Ethiopia announces comprehensive macro-economic reform policy this week

On Sunday (July, 28), Prime Minister Abiy Ahmed (PhD) announced a national macro-economic reform policy reform. The objective of the macro-economic reform program is to correct foreign exchange distortions, reducing inflation, solving debt vulnerability, strengthening the financial sector and building a strong and sustainable economic system.

Following the macro-economic policy reform, the National Bank of Ethiopia (NBE) on July 29 announced a reform of the foreign exchange regime with an immediate effect

 The Macro-economic Reform Program pro-poor: PM Abiy

Understand the Macro-Economic Reform Program Policy holistically rather than in isolation is critically important. The macro-economic reform is a huge and timely move to the economy. The approach of the reformist government is pro-poor and focused on supporting the most vulnerable. Still, the success of the reform depends on collaborative effort of all stakeholders.

For smooth implementation of the reform, law enforcement agencies are mandated to take action against malicious traders who artificially manipulate prices.

Prime Minister Abiy Ahmed (PhD

 Ethiopia implements market-based foreign exchangerate regime: NBE Governor

The National Bank of Ethiopia announces the implementation of market-based foreign exchange rate regime, effective immediately as of July 29. The reform introduces a competitive, market-based determination of the exchange rate and addresses a long-standing distortion within the Ethiopian economy.

Ethiopia’s foreign exchange reform is just one part of a wider package of economic reforms that are being implemented and accelerated over the coming months. The package of reforms—based on the country’s Home-Grown Economic Reform Plan aim to restore macroeconomic stability, boost private sector activity, and ensures sustainable, broad-based, and inclusive growth.

The implementation of a market-based foreign exchange rate regime aiming to tackle longstanding economic structural problems

Mamo Meheretu, National Bank of Ethiopia Governor said on a statement during July 29

  The macro-economic reform unlocks finance, development cooperation: Planning Minister

Ethiopia has been taking reforms measures since April 2018. These reforms bring fruitful outcomes despite challenges. To overcome existing challenges, it demands comprehensive macro-economic reform and Ethiopia has already applied an ambitious macro-economic reform.

International development partners and financial institutions were demanding the reform to finance Ethiopia’s development endeavors. Hence, implementing the reform is a timely action to sustain Ethiopia’s development.

Immediately, following the announcement of the reform, financial supports and loans starts flowing to Ethiopia and the financial flow is critical for the economic development. Ethiopia is ready to manage short-term impacts of the reform on low-income citizens.

Fistum Assefa (PhD), Minister, Planning and Development

Ethiopia’s macro-economic reform attracts attention of development partners: Finance Minister

This week Ethiopia entered into a comprehensive macro-economic reform.
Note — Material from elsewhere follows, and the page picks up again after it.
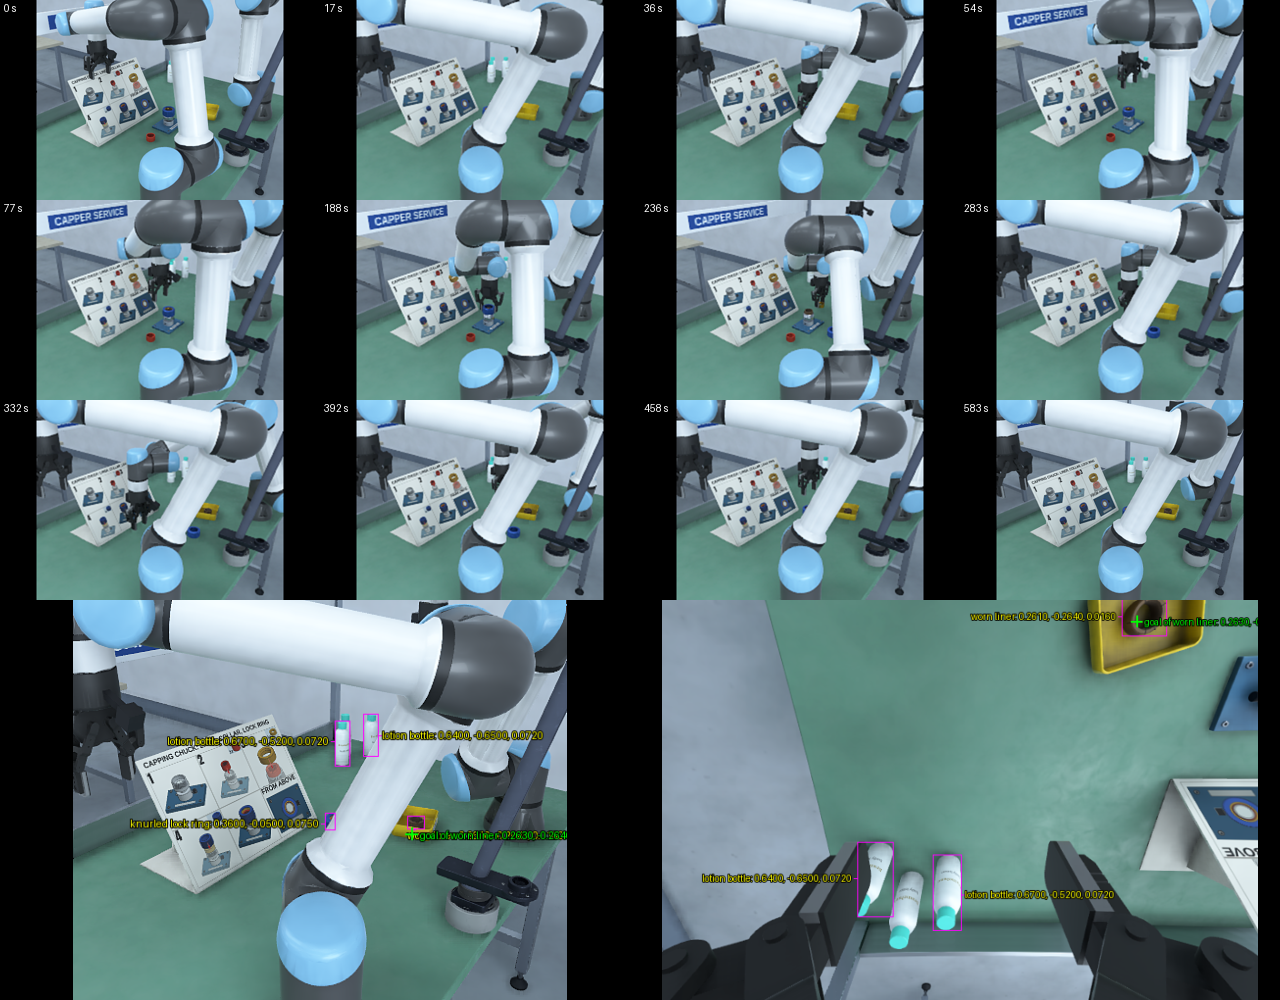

Despite the reform is not new for Ethiopia as it has been implementing various reform measures since the Homegrown Economic Reform was crafted five years ago, the new freeform is welcomed by international development partners.

Following the reform, the World Bank and IMF announced financial packages for Ethiopia. The financial packages from the World Bank and the IMF will bolster the government’s reform measures and ensure macro-economic stability.

Ahmed Shide, Finance Minister told the HPR on Thursday

  Ethiopia macro-economic policy designed to attract FDI flow: Commissioner

The macro-economic policy reform designed to liberalize Ethiopia’s economic structures and foreign exchange system are expected to stimulate Foreign Direct Investment (FDI) inflows to Ethiopia.